Ascoltando e sostando tra le pieghe del loro “Rascalize”, si intuisce come gran parte dell’immaginario piacevolmente inattuale dei Puppets sia farina del sacco di Miles Kane, così come il gusto per arrangiamenti dal tono volutamente retrò e magniloquente. Certo, a Kane serviva un autore più bravo di lui nello scolpire ritornelli dal profilo aggraziato e trame melodiche capaci di irretire nelle loro finissime ragnatele le fantasie dell’ascoltatore, e tale ragno tessitore non poteva che essere Alex Turner, solo così ci si può spiegare il connubio completamente riuscito dei Last Shadow Puppets. Ma l’idea di costruire un perfetto contenitore di reminiscenze sonore anni 60, quella apparteneva in larga parte all’ambizione autoriale di Miles Kane.

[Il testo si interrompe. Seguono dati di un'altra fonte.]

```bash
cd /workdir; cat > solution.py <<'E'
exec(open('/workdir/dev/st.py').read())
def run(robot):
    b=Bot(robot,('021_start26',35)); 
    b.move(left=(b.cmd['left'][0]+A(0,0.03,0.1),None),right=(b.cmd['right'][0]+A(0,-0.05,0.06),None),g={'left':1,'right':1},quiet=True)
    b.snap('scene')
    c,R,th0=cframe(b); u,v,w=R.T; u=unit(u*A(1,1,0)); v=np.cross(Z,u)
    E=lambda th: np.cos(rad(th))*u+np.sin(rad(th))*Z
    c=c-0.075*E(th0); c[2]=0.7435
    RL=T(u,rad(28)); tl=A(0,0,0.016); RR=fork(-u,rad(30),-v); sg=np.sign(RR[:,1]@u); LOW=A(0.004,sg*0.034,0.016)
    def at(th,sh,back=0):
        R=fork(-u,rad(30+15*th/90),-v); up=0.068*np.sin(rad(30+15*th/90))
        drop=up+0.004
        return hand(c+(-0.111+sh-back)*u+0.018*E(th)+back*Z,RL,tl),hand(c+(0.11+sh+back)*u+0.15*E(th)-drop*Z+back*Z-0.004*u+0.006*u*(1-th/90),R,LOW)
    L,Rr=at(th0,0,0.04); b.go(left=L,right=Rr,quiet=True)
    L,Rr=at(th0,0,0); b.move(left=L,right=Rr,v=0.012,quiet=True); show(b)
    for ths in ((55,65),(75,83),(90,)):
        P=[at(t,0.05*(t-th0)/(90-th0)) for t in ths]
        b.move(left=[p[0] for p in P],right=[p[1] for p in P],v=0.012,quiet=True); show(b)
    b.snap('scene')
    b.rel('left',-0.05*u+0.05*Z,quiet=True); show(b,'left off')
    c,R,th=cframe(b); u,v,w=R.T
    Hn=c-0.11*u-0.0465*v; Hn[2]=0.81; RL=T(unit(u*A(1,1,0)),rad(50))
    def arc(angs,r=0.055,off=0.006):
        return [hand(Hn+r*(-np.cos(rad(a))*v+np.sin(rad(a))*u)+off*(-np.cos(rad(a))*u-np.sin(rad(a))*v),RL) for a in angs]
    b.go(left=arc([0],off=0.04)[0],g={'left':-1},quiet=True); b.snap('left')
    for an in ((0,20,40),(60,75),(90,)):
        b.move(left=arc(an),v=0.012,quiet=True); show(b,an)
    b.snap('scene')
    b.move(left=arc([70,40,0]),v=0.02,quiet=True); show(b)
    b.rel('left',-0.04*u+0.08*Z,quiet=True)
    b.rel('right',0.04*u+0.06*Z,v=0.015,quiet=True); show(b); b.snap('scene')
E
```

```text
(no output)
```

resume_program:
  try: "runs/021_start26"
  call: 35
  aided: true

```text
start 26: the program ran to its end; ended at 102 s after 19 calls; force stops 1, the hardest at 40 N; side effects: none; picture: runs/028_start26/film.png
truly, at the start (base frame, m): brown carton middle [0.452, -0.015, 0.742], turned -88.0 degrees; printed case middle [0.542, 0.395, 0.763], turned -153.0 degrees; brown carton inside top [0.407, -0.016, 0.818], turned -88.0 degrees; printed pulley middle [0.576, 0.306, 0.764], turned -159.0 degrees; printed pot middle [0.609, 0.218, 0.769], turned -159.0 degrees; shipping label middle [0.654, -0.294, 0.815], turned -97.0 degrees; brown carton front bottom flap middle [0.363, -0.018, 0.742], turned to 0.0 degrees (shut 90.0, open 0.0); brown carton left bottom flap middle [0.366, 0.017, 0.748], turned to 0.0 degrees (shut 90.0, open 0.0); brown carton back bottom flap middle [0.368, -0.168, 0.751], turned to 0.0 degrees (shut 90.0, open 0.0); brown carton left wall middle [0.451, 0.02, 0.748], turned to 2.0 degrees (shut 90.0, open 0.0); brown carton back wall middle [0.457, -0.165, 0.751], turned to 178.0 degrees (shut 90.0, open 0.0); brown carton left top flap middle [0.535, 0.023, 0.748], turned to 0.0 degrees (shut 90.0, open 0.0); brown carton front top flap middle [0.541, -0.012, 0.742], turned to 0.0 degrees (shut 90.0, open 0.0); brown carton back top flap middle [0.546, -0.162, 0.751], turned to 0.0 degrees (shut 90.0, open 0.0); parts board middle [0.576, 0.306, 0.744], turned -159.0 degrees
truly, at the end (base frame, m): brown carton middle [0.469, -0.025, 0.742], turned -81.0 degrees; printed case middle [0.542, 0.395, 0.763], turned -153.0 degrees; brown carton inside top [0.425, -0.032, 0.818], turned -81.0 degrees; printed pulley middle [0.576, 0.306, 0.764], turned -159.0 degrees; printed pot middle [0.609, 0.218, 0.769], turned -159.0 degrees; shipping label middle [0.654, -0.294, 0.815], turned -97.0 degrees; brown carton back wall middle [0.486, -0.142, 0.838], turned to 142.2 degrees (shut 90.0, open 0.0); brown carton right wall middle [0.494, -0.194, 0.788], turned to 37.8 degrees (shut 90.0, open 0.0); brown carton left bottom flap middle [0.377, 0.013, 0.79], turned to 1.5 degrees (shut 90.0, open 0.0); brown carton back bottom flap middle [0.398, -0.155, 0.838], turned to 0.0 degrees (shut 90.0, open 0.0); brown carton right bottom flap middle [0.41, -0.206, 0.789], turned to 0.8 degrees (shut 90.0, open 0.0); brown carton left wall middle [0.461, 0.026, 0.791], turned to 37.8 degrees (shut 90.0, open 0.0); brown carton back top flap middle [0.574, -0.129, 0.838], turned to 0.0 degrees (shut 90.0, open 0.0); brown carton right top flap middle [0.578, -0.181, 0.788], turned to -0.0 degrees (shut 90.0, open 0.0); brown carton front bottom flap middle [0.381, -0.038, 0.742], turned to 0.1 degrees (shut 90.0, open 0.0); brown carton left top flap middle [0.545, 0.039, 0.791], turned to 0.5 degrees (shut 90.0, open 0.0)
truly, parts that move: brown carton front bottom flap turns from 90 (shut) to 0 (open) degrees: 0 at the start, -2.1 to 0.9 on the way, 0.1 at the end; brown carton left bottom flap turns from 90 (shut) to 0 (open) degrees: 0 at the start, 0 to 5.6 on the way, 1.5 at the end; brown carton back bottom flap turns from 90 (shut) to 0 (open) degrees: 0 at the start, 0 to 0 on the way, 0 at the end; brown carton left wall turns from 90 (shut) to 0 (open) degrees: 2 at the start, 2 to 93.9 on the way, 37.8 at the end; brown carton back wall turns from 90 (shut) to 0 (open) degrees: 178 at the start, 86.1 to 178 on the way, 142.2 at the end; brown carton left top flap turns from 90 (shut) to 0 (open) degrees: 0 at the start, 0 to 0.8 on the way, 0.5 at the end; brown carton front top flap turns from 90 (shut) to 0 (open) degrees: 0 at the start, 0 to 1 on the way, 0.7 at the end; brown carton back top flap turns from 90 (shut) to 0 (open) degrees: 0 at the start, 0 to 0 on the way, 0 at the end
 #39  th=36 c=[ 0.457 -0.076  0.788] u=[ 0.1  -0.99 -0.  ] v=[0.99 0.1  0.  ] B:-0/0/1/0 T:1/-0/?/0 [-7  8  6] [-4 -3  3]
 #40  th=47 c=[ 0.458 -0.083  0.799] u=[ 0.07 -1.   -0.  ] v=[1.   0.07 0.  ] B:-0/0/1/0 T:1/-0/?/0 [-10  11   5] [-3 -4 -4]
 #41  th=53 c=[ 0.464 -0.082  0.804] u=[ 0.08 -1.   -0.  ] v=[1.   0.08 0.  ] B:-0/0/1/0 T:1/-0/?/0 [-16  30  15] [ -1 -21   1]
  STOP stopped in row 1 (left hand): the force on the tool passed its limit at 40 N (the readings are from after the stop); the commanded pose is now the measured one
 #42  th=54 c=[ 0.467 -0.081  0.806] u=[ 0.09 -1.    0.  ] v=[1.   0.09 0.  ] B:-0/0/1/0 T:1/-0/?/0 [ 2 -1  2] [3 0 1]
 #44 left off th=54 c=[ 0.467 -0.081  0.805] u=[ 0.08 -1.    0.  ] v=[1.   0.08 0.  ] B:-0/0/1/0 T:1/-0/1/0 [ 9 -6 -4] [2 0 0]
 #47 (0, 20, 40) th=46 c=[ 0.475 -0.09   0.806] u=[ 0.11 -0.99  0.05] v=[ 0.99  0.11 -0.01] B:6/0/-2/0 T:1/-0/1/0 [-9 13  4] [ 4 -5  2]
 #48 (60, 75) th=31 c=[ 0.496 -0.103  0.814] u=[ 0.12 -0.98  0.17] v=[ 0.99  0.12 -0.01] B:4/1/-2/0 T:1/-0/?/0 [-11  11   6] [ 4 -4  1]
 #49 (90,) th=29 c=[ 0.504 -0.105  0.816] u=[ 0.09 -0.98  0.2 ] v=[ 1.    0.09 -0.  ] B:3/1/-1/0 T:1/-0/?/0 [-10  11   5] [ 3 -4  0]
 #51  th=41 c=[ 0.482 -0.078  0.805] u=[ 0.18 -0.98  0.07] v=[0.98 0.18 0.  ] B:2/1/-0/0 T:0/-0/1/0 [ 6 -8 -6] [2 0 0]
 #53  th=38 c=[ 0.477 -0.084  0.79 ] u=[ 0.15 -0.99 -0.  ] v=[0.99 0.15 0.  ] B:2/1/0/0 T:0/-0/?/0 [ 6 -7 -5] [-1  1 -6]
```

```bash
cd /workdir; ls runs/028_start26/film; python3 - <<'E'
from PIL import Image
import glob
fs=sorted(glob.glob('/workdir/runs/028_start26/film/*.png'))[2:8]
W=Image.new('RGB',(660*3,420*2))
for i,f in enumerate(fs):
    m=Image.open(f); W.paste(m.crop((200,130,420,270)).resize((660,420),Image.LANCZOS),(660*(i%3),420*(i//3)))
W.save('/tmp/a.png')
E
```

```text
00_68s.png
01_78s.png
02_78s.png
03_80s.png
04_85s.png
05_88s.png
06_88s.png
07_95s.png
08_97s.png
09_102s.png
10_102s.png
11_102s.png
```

Con caschetti limati alla Small Faces, aplomb welleriano e il bullismo canticchiabile dei Beatles incastrati tra il periodo amburghese e le revolverate premonitrici di “Revolver”, i Rascals hanno infilato nella loro valigetta delle meraviglie tubetti di psichedelia tascabile al profumo di Creation e Kaleidoscope, povertà e minimalismo garage (tra Seeds, Music Machine, e, a tratti, Monks), rivestendo il tutto in un amore piuttosto ostinato per un suono “d’ambiente”, alquanto cinematografico, rimasticando Gainsbourg, Walker, Bacharach e Spector. Ne è uscito fuori un album sorprendentemente notturno, anzi: northern, con il bavero del cappotto tirato ben su e i pugni stretti nelle tasche, un disco freddo, invernale, infarcito di vicoli umidi, fluttuanti reveries cinematografiche che spesso si trasformano in incubi gotici, fulminei fotogrammi in bianco e nero attraversati da un suono piuttosto scarno, vuoto. Come dei Last Shadow Puppets asciugati di tutti i barocchismi orchestrali, ridotti alla pura armatura di un nudo calcestruzzo scheggiato e tagliente, al di là degli strati spessi di maquillage decorativo e di stucchi troppo appariscenti.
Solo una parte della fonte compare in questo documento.